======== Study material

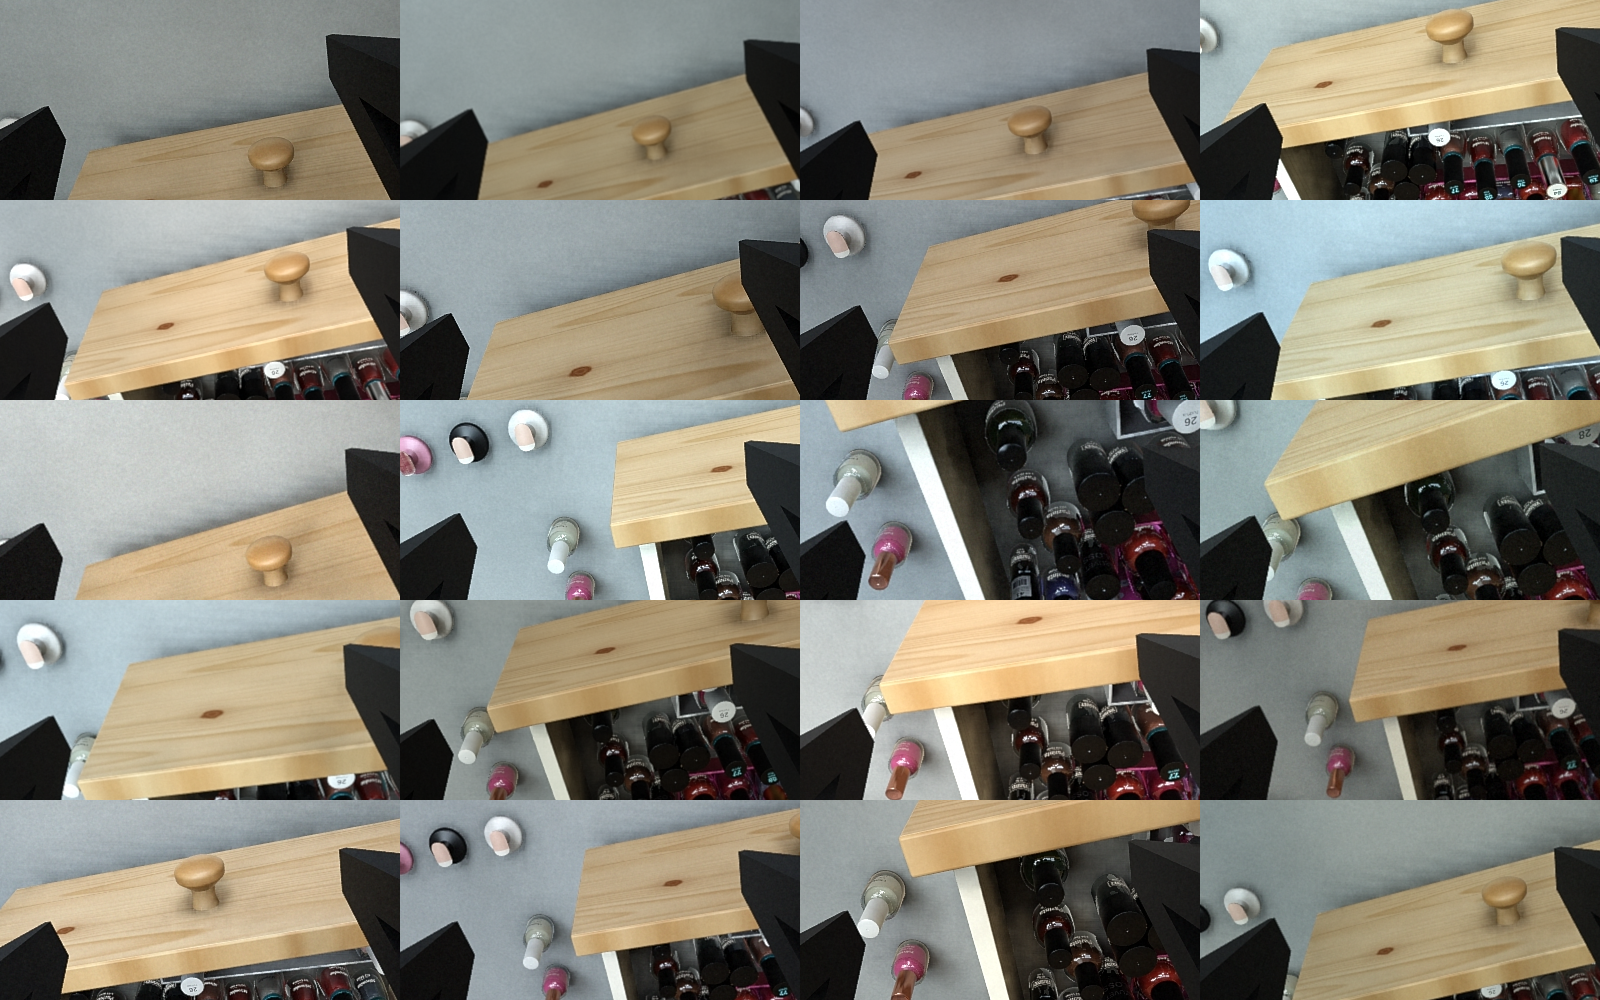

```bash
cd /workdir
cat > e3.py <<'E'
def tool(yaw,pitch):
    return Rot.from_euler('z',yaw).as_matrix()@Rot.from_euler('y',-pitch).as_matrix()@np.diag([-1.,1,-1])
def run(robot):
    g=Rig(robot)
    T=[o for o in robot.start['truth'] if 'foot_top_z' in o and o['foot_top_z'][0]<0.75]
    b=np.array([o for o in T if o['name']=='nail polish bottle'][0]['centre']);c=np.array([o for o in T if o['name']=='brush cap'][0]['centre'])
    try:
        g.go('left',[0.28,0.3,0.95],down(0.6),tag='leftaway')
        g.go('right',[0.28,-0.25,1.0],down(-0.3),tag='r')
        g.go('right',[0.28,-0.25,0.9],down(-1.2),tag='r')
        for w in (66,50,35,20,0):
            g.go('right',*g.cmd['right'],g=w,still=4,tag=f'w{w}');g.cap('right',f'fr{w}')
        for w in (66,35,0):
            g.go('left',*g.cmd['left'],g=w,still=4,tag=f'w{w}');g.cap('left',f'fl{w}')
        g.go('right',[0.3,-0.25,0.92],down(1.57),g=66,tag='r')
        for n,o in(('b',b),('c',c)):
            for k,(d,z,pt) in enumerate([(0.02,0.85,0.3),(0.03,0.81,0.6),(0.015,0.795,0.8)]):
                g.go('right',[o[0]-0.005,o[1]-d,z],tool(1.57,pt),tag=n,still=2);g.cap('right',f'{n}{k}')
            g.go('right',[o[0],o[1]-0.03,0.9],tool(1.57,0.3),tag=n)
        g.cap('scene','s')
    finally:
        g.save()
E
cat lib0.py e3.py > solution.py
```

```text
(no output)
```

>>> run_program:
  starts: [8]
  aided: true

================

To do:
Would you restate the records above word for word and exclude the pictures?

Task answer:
```bash
cd /workdir
cat > e3.py <<'E'
def tool(yaw,pitch):
    return Rot.from_euler('z',yaw).as_matrix()@Rot.from_euler('y',-pitch).as_matrix()@np.diag([-1.,1,-1])
def run(robot):
    g=Rig(robot)
    T=[o for o in robot.start['truth'] if 'foot_top_z' in o and o['foot_top_z'][0]<0.75]
    b=np.array([o for o in T if o['name']=='nail polish bottle'][0]['centre']);c=np.array([o for o in T if o['name']=='brush cap'][0]['centre'])
    try:
        g.go('left',[0.28,0.3,0.95],down(0.6),tag='leftaway')
        g.go('right',[0.28,-0.25,1.0],down(-0.3),tag='r')
        g.go('right',[0.28,-0.25,0.9],down(-1.2),tag='r')
        for w in (66,50,35,20,0):
            g.go('right',*g.cmd['right'],g=w,still=4,tag=f'w{w}');g.cap('right',f'fr{w}')
        for w in (66,35,0):
            g.go('left',*g.cmd['left'],g=w,still=4,tag=f'w{w}');g.cap('left',f'fl{w}')
        g.go('right',[0.3,-0.25,0.92],down(1.57),g=66,tag='r')
        for n,o in(('b',b),('c',c)):
            for k,(d,z,pt) in enumerate([(0.02,0.85,0.3),(0.03,0.81,0.6),(0.015,0.795,0.8)]):
                g.go('right',[o[0]-0.005,o[1]-d,z],tool(1.57,pt),tag=n,still=2);g.cap('right',f'{n}{k}')
            g.go('right',[o[0],o[1]-0.03,0.9],tool(1.57,0.3),tag=n)
        g.cap('scene','s')
    finally:
        g.save()
E
cat lib0.py e3.py > solution.py
```

```text
(no output)
```

>>> run_program:
  starts: [8]
  aided: true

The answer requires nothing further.